Durchatmen und weiter geht’s! Wieder erwischen die Münchnerinnen  den besseren Start: zwei schnelle Dreier und zwei verwandelte Freiwürfe sorgen für das 86:78. Für die TOWERS heißt es: Ruhe bewahren! Erneut wird die Verteidigung auf  umgestellt und erneut funktioniert es. Der Münchner Offensivdrang kommt zum erlahmen und die TOWERS punkten und treffen nun auch wieder sicher von der Linie, der Rückstand schmilzt auf 86:82 (43. Min). Die Jahnlerinnen bekommen nun wichtige Pfiffe, zeigen aber an der Linie Nerven und treffen nur zwei von vier Versuche zum 88:82 (44. Min). Verboom zieht zum Korb und trifft bei noch vier Zählern Rückstand – Turnover und  erneut TOWERS in Ballbesitz, Gelbke wird gefoult und trifft einen von zwei. Nun spielen die TOWERS spielen „Stopp the Clock“ und schicken Ohanion an die Linie, die ebenfalls nur einen trifft (89:85). Kraus wird unter dem Korb angespielt, wird dabei gefoult und verwandelt beide sicher bei nur noch 9 Sekunden auf der Uhr (89:87). Foul an Vera Huerter, diese zeigt 7 Sekunden vor der Schlussirene Nerven und verwirft beide. Den lebenswichtigen Rebound fangen die TOWERS! Noch 5 Sekunden: Schneller Ballvortrag, Pass zu Verboom unter den Korb, kurze Täuschung und Drehung zum Korb, drei Verteidigerinnen stehen um sie herum und versuchen sie am Korbwurf zu hindern, die Zeit läuft, sie wirft, Foul, der Ball ist unterwegs, das Signal ertönt und der Ball fliegt ein letztes Mal durch die Reuse! Ein letztes Mal? Kurzes Zögern, was haben die Schiedsrichter entschieden?
Beide Unparteiische beraten sich kurz und geben schließlich  den Korb (89:89), entscheiden zurecht auf Foul und so erhält Kathryn Verboom den verdienten Bonusfreiwurf.

Alle Zuschauer begeben hinter den Korb und versuchen sie lautstark zu verunsichern.  Kalt wie eine Hundeschnautze versenkt Verboom den Freiwurf bei Höllenlärm in der Halle zum Towerssieg! Alle TOWERS rennen auf das Spielfeld und feiern Kathryn Verboom, den Sieg, sich und einen versöhnlichen Abschluß! Dass ausgerechnet die im letzten Spiel der Vorsaison schwer verletzte Kanadierin nach unglaublich schnellem Comeback den letzten Punkt der TOWERS erzielte, bleibt eine der Geschichten, die eben nur der Basketball schreibt, oder eben Alfred Hitchcock, der an Drehbuch der Partie seine helle Freude gehabt hätte.

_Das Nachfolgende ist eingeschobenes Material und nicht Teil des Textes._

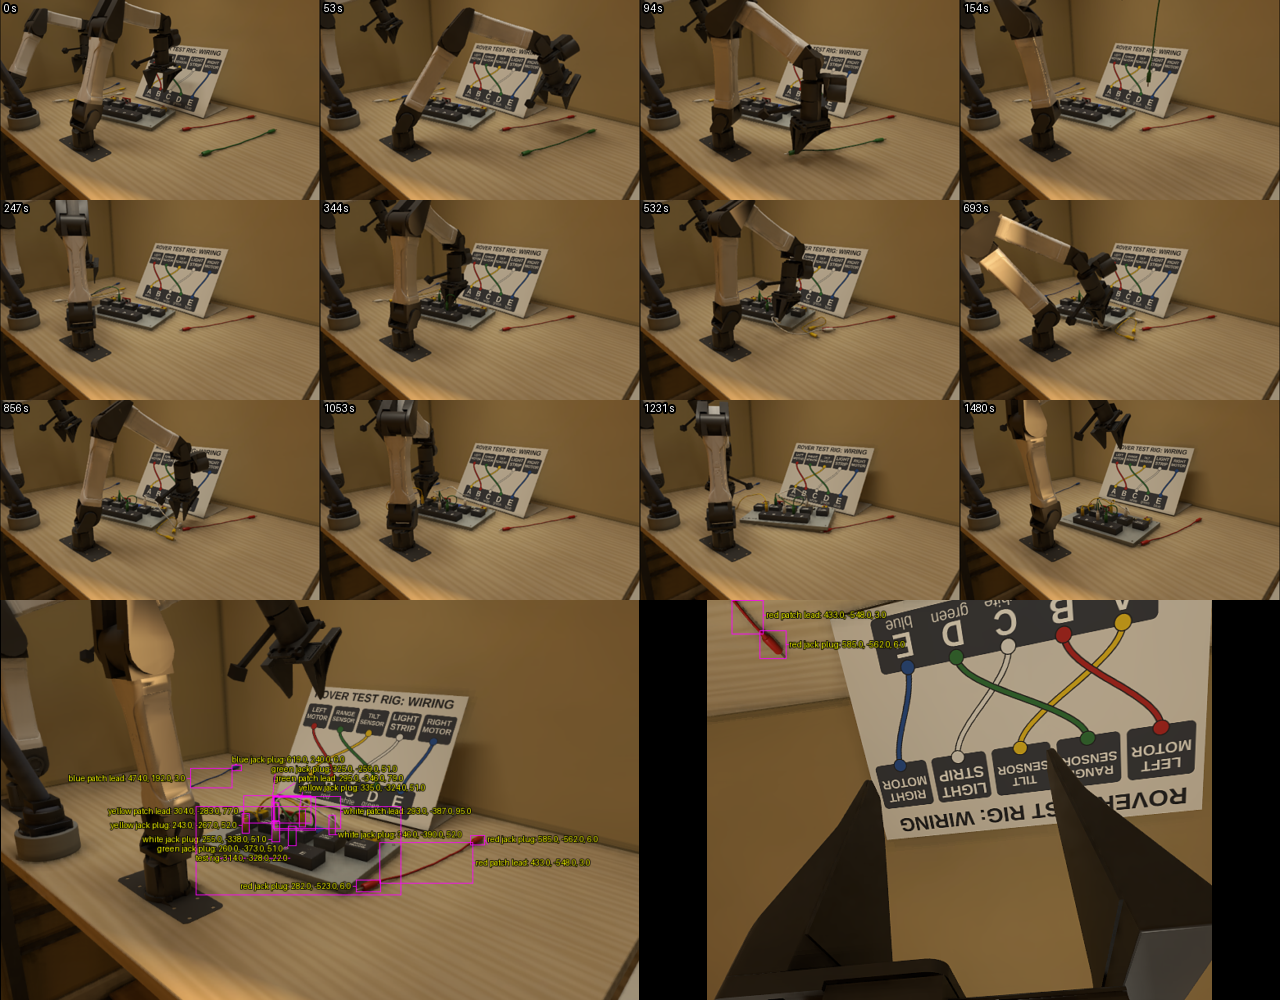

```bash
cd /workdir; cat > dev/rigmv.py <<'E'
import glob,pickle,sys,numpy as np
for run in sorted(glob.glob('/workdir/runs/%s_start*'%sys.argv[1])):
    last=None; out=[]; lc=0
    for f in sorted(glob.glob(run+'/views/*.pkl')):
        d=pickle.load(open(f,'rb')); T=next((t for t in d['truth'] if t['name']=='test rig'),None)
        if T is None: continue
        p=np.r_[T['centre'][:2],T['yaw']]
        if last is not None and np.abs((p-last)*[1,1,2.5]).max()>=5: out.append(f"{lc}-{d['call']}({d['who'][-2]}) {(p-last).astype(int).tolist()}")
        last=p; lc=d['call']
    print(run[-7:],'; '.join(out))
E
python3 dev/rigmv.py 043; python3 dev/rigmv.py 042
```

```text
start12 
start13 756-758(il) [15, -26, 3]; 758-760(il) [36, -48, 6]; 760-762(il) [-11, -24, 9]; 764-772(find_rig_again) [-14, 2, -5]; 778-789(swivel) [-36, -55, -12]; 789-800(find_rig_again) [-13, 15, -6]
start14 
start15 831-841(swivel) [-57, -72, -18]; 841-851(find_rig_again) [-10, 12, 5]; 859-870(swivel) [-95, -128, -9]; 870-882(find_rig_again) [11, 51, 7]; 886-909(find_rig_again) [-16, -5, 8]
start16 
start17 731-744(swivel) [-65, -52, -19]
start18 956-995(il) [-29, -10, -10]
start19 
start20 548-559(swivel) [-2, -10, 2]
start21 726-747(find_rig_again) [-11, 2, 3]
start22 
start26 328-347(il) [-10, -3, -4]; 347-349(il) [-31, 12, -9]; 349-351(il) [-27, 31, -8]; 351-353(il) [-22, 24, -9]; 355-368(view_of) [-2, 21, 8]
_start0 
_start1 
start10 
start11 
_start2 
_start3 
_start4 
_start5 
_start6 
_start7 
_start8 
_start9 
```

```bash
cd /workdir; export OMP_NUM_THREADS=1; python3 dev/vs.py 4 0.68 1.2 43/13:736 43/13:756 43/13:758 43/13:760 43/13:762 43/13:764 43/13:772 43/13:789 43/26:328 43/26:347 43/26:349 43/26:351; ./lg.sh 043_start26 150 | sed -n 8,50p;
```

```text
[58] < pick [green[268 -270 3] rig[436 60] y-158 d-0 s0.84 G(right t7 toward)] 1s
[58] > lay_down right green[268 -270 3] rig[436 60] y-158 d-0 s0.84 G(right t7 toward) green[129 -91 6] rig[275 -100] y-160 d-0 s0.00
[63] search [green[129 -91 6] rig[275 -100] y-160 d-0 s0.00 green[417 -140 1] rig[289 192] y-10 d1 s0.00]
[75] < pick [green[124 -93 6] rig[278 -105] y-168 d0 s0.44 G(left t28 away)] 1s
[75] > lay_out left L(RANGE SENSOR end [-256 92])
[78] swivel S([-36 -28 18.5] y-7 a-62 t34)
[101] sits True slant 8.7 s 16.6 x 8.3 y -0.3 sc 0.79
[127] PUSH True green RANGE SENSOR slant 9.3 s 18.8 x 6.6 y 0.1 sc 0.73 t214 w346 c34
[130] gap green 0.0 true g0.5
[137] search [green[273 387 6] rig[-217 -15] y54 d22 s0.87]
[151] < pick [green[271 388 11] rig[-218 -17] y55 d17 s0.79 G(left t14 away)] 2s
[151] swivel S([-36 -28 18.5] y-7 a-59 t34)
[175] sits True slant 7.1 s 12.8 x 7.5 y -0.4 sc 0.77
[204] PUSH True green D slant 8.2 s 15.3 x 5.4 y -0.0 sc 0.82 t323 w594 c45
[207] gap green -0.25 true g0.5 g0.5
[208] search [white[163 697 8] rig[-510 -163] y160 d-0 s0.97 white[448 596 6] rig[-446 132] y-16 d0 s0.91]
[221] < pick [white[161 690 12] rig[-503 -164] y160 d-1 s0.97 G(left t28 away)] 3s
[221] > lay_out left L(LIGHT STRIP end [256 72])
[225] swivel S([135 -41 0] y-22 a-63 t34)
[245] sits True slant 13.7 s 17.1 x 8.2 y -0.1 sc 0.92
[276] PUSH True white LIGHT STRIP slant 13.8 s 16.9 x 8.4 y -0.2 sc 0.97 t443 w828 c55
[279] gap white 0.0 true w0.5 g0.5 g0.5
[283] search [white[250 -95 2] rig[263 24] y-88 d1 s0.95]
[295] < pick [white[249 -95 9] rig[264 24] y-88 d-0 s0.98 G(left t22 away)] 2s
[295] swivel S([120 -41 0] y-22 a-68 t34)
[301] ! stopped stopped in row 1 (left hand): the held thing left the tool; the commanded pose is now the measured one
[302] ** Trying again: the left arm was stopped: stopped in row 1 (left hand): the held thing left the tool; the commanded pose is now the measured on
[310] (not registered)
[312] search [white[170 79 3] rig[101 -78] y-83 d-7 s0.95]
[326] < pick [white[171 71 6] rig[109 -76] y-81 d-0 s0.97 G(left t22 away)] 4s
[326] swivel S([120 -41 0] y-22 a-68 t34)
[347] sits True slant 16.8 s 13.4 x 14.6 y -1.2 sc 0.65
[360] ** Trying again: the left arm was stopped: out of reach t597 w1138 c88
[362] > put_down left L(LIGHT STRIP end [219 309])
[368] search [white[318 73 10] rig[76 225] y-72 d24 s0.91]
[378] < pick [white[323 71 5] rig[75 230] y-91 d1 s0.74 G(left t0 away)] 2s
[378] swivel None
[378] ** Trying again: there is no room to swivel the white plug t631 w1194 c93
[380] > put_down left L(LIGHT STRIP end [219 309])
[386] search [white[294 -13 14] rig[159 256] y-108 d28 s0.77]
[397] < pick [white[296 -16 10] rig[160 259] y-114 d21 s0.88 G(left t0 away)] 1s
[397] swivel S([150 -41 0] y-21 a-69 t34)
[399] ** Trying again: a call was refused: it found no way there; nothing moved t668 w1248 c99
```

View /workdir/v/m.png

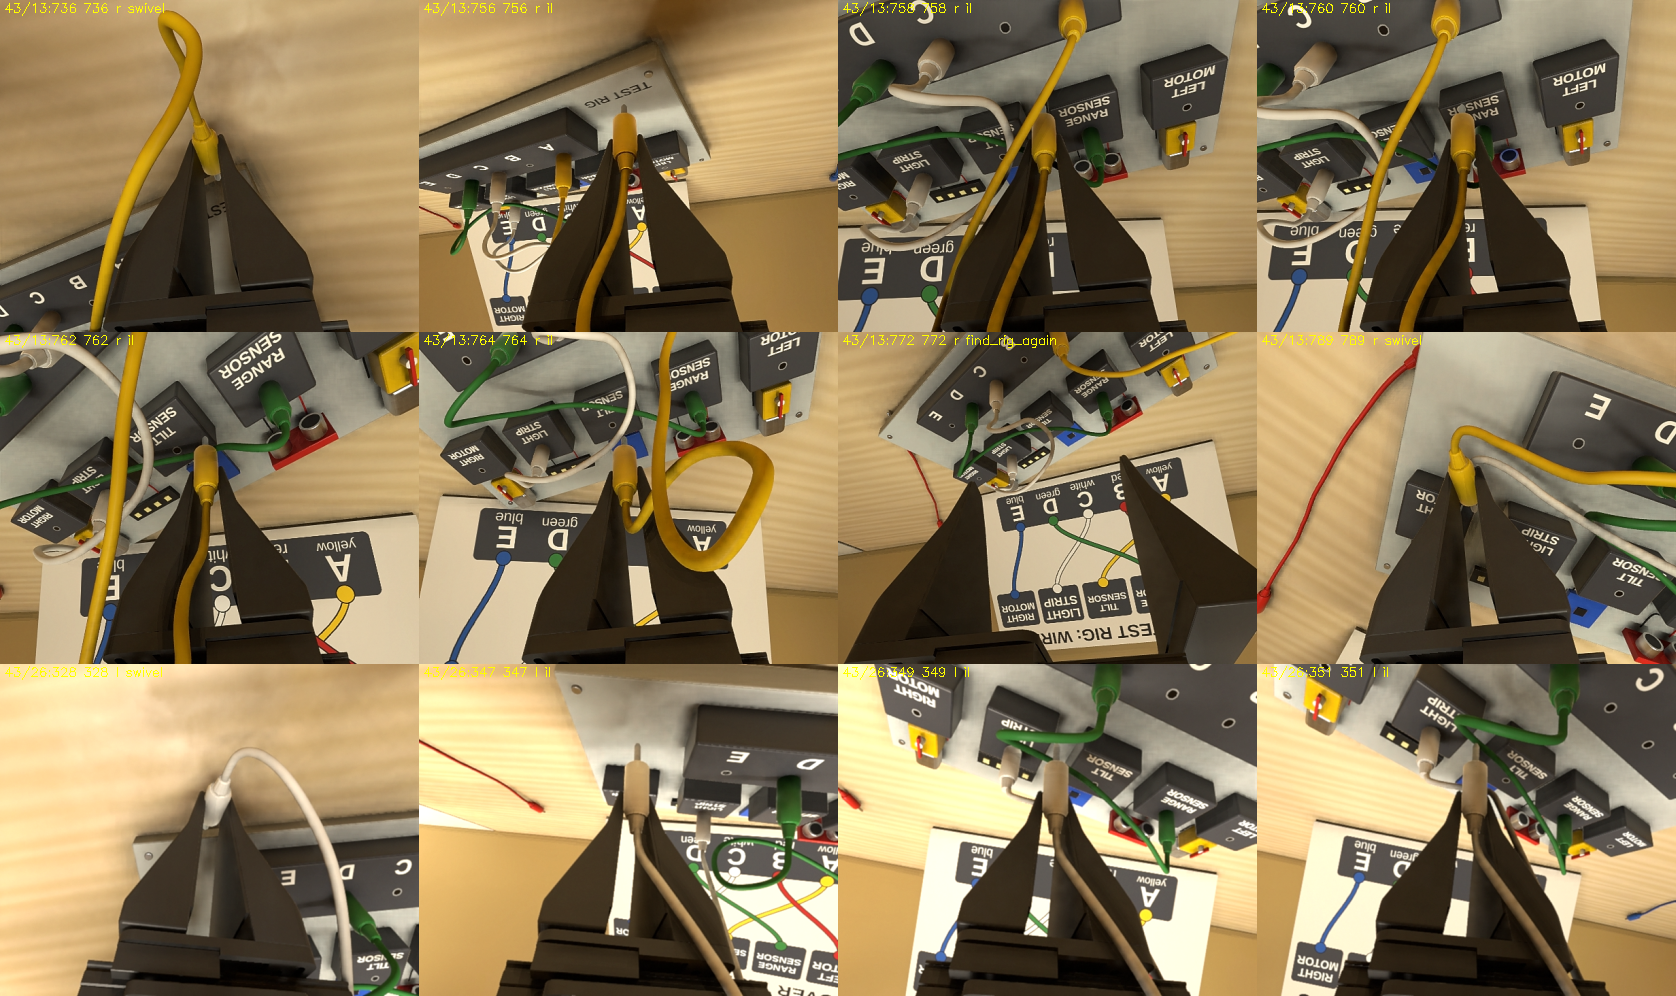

Ein großes Dankeschön sprechen die TOWERS und ihre Verantwortlichen den Münchnerinnen aus, die fair zu einem Sieg gratulierten, den am Samstag sicherlich beide Teams gleichermaßen verdient gehabt hätten. Besonders schöne Szenen spielten sich im Anschluss ab, als beide Mannschaften in der Halle die Fans mit einer gemeinsamen Tanzeinlage erfreuten. Die Einladung zur Saisonabschlussparty nahmen Harald Roth und seine Schützlinge gerne an!

Die TOWERS verabschieden sich nach einer durchwachsenen und leider von Verletzungen gezeichneten Saison und bedanken sich ganz herzlich bei all ihren Helferinnen und Helfern, ihren Sponsoren und natürlich ihren Fans!  Vielen Dank für Eure Unterstützung und bis hoffentlich zahlreich zur nächsten Saison, so das Trainerteam!

Für die TSV TOWERS Speyer-Schifferstadt spielten:
Philippa Faul (12 Punkte / 5 Rebounds), Grace Fishbein (17 / 3), Uta Gelbke (14 / 10),  Anja Jalalpoor (4 / 7), Martina Kraus (17 / 10), Regine Lüpertz (3 / ),  Kathryn Verboom (12 / 4) und Michèle Weynandt (11 / 2) (red.)